La magistrata di sorveglianza, Elena Massucco, spiega che “questo tipo di istanze è funzionale per pene detentive brevi” e che il differimento è “applicabile solo quando la pena non è ancora iniziata e non quando è già in corso”, come in questo caso: Roggero, infatti, si è costituito al carcere di Bollate venerdì pomeriggio, poche ore dopo la presentazione dell’istanza di differimento pena per grazia. “In ogni caso l’istanza non può essere accolta – precisa la giudice nelle motivazioni – perché non si ravvisa né sono state indicate dalla difesa le circostanze di necessità e di urgenza indispensabili per provvedere cautelativamente in questa sede, dovendo demandare ogni valutazione al tribunale di sorveglianza”.

L’Associazione nazionale dei magistrati lancia intanto l’ennesimo allarme per le continue intimidazioni a seguito delle polemiche per la vicenda Roggero parlando di minacce, insulti e messaggi d’odio in un clima in cui si è “attaccati per il solo fatto di aver applicato la legge dello Stato sull’omicidio e sulla legittima difesa”. Il procuratore capo di Milano Marcello Viola invita ad “abbassare i toni ed evitare gli eccessi”.

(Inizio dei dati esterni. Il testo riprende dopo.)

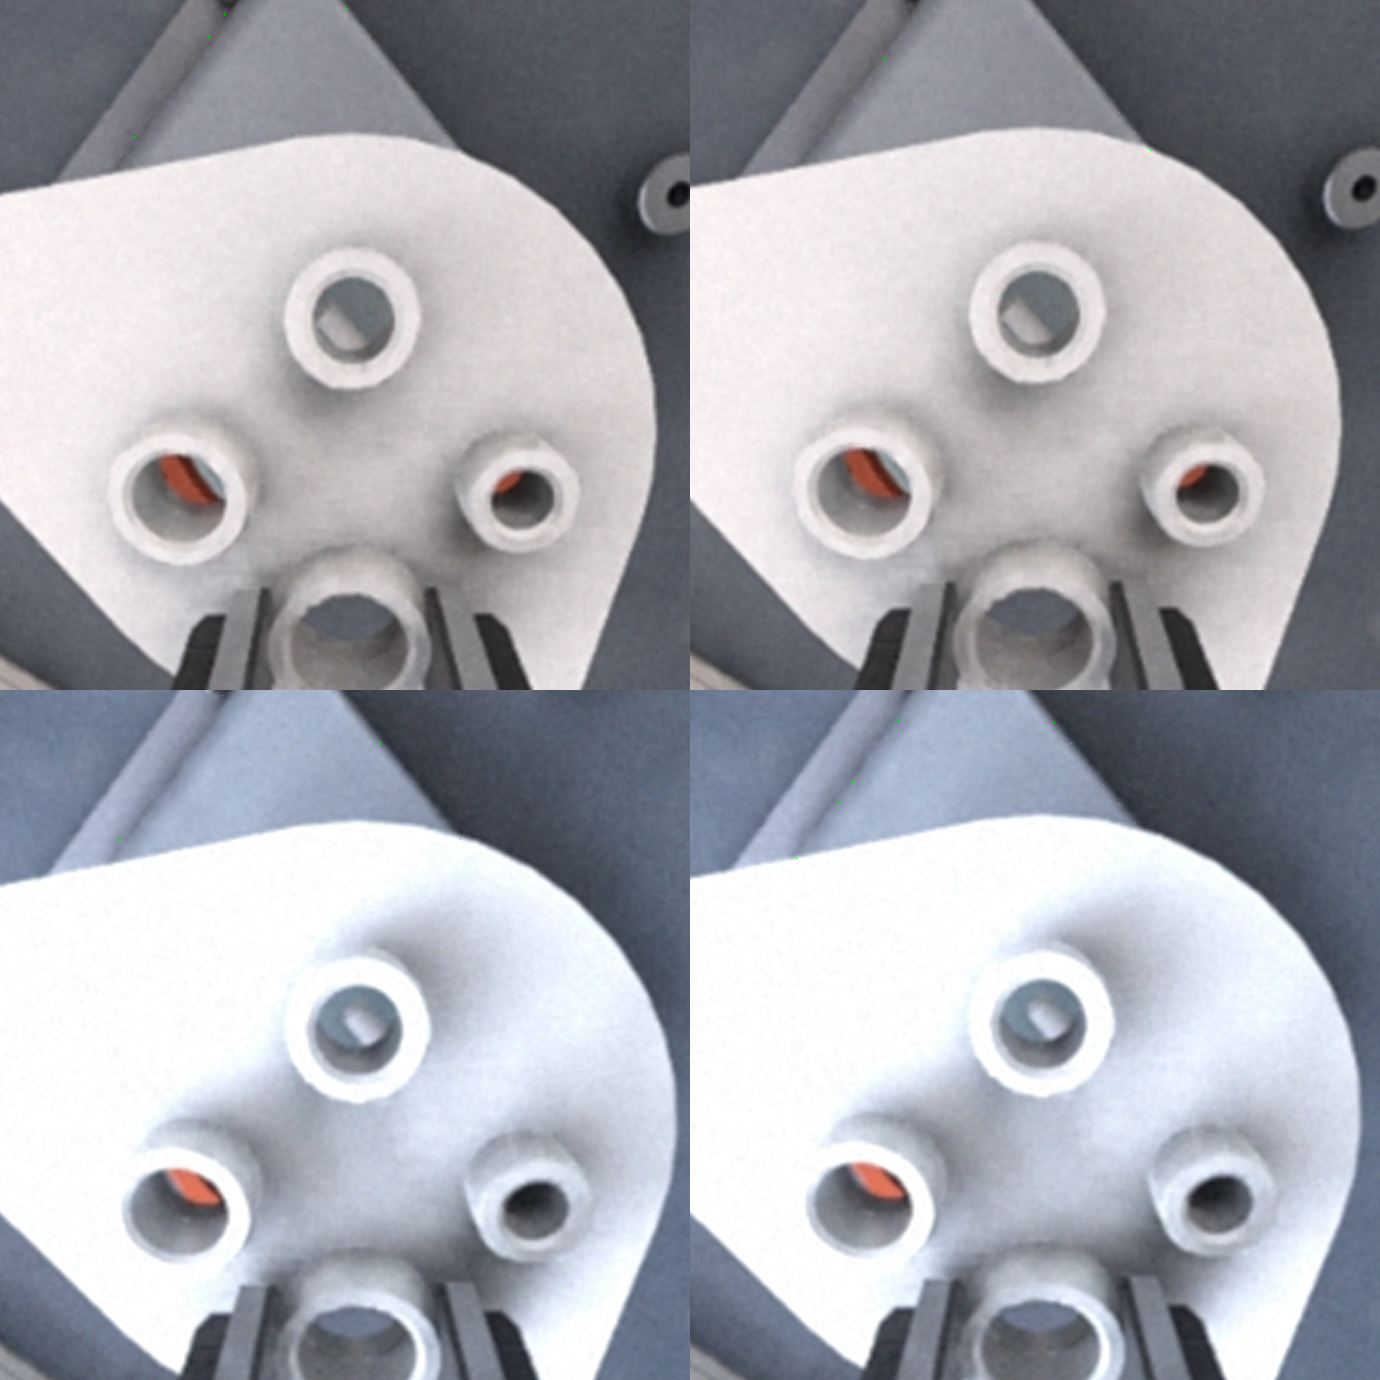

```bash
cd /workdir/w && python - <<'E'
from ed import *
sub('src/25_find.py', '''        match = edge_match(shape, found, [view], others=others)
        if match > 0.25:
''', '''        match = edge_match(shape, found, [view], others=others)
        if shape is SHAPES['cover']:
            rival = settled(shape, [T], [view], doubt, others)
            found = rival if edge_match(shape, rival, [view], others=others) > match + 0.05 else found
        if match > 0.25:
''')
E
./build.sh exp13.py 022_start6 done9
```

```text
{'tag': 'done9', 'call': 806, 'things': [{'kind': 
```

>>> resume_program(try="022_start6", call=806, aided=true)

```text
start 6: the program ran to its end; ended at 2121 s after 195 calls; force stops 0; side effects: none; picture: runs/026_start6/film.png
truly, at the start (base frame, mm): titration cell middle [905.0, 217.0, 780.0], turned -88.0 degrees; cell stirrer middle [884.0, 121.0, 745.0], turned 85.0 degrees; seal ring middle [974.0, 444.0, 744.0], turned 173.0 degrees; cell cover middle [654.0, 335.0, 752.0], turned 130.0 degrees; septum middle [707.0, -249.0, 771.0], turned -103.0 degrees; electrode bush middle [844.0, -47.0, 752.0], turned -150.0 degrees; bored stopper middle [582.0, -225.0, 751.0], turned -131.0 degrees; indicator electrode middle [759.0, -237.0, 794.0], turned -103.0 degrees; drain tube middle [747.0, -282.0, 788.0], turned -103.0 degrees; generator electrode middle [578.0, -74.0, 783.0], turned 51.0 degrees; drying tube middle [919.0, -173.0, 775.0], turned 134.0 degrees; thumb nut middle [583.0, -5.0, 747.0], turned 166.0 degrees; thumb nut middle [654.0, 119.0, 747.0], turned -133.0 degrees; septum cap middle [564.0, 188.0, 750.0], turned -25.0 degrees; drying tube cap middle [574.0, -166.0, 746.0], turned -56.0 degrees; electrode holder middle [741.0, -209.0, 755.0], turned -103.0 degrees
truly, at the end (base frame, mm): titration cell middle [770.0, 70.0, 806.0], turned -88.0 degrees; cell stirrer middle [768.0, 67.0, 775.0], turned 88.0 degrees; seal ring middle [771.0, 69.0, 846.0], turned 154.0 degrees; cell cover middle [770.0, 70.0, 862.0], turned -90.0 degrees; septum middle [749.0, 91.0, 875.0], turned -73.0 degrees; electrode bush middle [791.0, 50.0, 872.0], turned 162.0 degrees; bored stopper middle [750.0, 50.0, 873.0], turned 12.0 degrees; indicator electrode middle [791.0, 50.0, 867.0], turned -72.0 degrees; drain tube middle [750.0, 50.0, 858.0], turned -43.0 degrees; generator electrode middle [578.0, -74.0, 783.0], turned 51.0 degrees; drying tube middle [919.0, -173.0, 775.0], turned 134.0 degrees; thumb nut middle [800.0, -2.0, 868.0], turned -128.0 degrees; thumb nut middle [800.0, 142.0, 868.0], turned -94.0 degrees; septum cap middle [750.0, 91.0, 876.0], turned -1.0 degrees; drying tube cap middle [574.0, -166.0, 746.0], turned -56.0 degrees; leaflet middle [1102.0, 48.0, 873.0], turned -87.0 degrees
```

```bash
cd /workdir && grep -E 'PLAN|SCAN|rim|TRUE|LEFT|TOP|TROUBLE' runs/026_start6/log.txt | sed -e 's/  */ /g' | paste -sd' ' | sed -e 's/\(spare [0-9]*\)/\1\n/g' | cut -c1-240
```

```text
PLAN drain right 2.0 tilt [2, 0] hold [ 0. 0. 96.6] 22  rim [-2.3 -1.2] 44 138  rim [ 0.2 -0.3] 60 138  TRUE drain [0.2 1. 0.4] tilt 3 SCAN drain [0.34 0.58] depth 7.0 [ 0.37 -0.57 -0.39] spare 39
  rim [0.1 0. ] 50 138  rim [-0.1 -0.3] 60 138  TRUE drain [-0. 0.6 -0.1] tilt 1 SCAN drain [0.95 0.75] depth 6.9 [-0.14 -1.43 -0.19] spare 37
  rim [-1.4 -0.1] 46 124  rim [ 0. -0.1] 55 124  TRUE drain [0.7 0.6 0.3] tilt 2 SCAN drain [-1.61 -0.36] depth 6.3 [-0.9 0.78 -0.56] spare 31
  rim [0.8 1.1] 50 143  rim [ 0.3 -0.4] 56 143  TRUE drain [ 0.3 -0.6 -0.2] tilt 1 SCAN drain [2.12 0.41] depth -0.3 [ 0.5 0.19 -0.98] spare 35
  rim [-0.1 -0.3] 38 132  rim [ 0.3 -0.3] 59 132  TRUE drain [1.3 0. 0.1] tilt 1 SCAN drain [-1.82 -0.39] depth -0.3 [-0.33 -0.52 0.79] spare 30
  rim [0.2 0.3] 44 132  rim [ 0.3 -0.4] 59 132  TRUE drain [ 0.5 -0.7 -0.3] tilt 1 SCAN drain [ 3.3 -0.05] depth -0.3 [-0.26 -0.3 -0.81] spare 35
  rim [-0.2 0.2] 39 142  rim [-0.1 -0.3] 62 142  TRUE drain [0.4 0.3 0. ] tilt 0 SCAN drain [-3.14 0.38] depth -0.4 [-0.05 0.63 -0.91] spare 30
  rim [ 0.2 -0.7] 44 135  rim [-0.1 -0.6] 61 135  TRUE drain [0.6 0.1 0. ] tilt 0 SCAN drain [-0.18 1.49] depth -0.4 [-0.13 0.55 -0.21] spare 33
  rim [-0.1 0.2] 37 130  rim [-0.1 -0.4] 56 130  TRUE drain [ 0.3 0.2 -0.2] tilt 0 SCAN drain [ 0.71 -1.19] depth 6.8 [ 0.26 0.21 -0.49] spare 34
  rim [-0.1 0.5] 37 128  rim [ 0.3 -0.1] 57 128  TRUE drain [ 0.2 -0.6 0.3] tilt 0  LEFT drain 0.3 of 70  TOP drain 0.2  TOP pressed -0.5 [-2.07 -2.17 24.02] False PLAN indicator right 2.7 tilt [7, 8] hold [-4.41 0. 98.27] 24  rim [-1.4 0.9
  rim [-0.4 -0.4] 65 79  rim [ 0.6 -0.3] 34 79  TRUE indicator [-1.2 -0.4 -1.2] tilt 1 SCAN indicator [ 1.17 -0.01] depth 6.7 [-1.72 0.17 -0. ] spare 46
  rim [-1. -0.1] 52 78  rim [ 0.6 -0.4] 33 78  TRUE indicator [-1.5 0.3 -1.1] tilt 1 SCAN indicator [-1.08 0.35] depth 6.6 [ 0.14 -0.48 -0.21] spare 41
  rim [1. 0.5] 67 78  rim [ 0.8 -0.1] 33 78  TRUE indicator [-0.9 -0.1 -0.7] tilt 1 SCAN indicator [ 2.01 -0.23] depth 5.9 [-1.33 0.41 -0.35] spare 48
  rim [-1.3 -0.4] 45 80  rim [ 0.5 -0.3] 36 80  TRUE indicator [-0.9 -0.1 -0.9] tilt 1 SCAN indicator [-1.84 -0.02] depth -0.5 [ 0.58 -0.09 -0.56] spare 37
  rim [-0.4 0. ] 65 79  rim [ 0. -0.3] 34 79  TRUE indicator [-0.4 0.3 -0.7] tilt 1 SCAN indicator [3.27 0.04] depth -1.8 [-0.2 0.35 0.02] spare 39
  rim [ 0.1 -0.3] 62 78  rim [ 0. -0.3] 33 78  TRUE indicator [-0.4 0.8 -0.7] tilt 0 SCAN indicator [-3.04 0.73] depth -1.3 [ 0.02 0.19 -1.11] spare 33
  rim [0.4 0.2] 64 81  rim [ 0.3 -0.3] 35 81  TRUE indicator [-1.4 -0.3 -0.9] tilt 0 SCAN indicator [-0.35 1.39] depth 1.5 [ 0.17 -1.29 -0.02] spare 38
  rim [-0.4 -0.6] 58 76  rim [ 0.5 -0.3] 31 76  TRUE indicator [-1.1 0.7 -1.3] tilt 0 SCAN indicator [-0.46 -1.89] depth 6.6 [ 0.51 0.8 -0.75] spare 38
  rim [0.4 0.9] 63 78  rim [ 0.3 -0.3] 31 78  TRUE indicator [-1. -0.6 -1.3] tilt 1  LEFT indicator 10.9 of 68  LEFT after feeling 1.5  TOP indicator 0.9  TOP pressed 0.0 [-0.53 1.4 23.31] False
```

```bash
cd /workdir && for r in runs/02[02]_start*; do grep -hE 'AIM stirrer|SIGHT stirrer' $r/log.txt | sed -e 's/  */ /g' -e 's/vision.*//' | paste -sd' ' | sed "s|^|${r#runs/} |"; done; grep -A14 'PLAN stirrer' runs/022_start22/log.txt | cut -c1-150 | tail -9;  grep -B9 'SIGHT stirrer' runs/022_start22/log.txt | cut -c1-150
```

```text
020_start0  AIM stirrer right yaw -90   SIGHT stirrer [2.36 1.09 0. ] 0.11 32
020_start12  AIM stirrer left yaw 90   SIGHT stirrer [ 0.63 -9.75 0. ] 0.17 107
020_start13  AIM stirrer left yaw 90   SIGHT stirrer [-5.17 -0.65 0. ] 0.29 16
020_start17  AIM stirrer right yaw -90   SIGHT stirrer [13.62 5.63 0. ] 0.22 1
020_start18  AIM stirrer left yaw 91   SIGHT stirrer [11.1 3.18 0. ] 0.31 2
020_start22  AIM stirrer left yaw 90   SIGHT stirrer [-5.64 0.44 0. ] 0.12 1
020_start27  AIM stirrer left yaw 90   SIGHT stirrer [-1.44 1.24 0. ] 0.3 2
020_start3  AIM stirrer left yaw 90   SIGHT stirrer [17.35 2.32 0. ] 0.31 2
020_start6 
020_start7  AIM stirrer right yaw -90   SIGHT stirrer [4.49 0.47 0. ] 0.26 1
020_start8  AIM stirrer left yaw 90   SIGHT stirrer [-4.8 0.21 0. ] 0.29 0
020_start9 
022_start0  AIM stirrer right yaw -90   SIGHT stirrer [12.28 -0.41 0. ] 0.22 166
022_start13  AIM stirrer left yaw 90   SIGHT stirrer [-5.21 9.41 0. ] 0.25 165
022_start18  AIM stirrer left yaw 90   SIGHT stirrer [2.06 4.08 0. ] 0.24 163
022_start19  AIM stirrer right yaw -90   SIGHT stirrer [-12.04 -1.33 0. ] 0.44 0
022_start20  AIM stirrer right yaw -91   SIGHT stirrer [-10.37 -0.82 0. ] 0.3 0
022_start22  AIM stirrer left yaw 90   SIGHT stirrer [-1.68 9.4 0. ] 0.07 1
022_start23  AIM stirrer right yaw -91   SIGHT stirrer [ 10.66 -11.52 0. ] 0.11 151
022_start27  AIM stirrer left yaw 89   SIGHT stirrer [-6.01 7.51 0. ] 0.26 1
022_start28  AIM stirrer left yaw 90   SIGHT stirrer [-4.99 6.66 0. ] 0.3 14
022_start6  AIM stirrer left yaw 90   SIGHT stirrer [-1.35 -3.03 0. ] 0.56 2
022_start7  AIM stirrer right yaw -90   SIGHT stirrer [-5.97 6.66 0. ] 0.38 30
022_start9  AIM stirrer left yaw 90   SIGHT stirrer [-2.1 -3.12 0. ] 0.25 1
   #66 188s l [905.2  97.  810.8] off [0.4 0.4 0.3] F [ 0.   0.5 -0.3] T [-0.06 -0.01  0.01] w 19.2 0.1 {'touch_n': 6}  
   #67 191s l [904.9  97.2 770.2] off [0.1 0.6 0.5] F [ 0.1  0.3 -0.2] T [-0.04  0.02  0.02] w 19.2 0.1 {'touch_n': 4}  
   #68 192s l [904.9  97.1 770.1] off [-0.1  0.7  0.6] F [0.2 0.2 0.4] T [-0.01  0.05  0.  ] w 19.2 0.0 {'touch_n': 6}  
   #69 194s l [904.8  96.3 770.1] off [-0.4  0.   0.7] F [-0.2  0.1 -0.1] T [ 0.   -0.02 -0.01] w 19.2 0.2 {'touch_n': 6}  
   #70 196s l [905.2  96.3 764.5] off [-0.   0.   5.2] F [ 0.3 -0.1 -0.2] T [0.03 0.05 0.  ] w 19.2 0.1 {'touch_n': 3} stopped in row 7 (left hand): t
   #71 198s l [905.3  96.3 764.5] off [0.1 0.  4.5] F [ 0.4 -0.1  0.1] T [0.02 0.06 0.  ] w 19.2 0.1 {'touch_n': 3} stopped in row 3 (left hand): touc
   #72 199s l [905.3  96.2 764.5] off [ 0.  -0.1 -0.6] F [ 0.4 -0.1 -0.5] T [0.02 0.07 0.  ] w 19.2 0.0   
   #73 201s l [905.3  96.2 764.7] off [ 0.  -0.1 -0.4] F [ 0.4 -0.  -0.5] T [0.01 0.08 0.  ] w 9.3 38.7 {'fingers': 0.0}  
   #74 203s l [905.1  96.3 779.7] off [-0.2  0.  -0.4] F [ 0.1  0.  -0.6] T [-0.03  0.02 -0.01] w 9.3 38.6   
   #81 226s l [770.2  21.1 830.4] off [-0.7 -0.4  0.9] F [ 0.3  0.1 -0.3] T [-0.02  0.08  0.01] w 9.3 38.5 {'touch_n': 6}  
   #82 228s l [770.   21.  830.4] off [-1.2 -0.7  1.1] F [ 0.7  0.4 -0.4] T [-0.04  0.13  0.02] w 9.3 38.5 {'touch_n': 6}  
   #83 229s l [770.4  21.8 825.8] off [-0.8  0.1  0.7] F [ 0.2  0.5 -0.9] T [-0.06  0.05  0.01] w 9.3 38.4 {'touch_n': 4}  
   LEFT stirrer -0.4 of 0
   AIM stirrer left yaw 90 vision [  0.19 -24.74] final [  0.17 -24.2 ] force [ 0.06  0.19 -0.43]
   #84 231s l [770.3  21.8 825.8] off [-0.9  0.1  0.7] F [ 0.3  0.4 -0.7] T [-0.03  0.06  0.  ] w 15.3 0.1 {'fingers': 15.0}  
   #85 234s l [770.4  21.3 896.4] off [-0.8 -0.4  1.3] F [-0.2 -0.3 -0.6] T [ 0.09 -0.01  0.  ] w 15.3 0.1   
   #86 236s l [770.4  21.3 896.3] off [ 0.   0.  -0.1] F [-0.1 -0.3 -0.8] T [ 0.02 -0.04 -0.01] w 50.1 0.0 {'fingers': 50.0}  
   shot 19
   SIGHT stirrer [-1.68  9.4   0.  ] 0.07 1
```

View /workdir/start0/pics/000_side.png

Sul caso è tornata anche la presidente del Consiglio Giorgia Meloni.  “È evidente a tutti, tranne che alla sinistra, che c’è una questione di proporzionalità delle pene che vengono comminate” ha detto la premier, chiarendo: “Non si possono dare otto anni a un pedofilo o meno di dieci anni in casi di stupri di gruppo e poi condannare un comune cittadino di 72 anni a passare il resto dei propri giorni in carcere perché ha reagito a una banda di rapinatori che avevano assaltato il suo negozio, minacciando di morte lui e la sua famiglia”.